Steve Roach, Skeleton Keys

roach_skelYes, sequencer music can be repetitive. But two things: one, we’ve known this for decades and for many of us, knowing hasn’t dampened our love of it. Two, in the hands of Steve Roach, who started in this sphere, took a long trip through so many other realms of electronic music and now returns to his hands-on, purely analog roots with Skeleton Keys, the dynamics of repetition take on a new timbre. He’s not trying to reinvent or reinvigorate the style here; he’s clearly just digging on coming home. If you’ve been along for the ride this whole time, the reverse-echoing intro to “The Only Way In” is like a vortex pulling you back the man’s early work. For me, it was a familiar sound, one I greeted with a broad smile, like seeing an old friend again. (And damned if I can remember which song I’m reminded of. Ah, age.) And, yes, both the opener and its followup, “The Function and the Form,” are deliciously old school, but the strength of Skeleton Keys is that is doesn’t just linger in that zone. Roach is a couple decades more experienced than the guy who created Now and Empetus, and he’s got a smoother hand. “It’s All Connected” shifts the feel toward a more subtle groove, reminiscent of the zones he played with on Immersion 5. This track spreads the sequencer bits out more, finds an easier rhythmic stride, and lets the focus fall more squarely on slow-breathing pads in the background. It’s also a welcome shift in pace after the high-speed runs of the two tracks before it, and it slips very smoothly into the just-slightly-faster beats of “Outer Weave.” Outside of the fact that I have always enjoyed this style of music, the more I listen to Skeleton Keys the more I’m aware that what I’m really enjoying about it is the seamless juggling of lines, pulses, and pads and they way the come together. On “Escher’s Dream Is Dreaming,” there’s a great sense of Roach as the patient conductor, deftly cue’ing his various phrases, picking and choosing and just watching the sound build around him. There are some great uses of small textural sounds hiding in here, skittering and burbling beneath the main lines. By the end of the album, we understand that the guy standing behind the modular rack might in many ways be the same one who caught the analog bug 40 years ago and switched us on with Now, but the man behind Skeleton Keys is a more confident, deeper composer—who has never lost his sense of play.

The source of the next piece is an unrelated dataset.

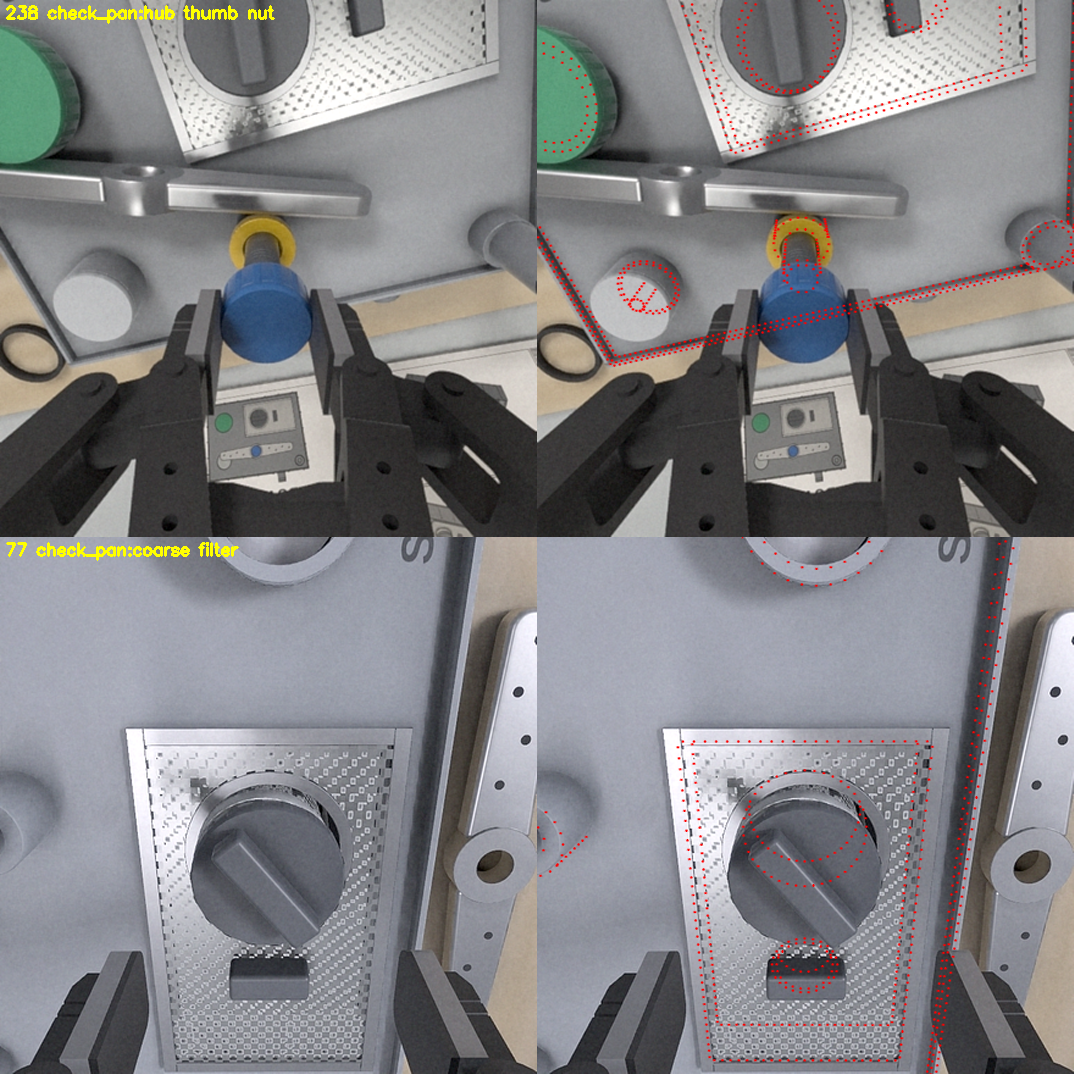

Available from Steve Roach’s web site and Projekt.

One thought on “Steve Roach, Skeleton Keys

  1. I’m compelled to count this release among Roach’s finest work. I’m wondering if the title for “The Function And The Form” was in any way a hat tip to the song “Vital Signs” by Rush, which even starts with a bold synth sequence (although, sounding nothing like that of Roach). Either way, Roach is on top of his game here.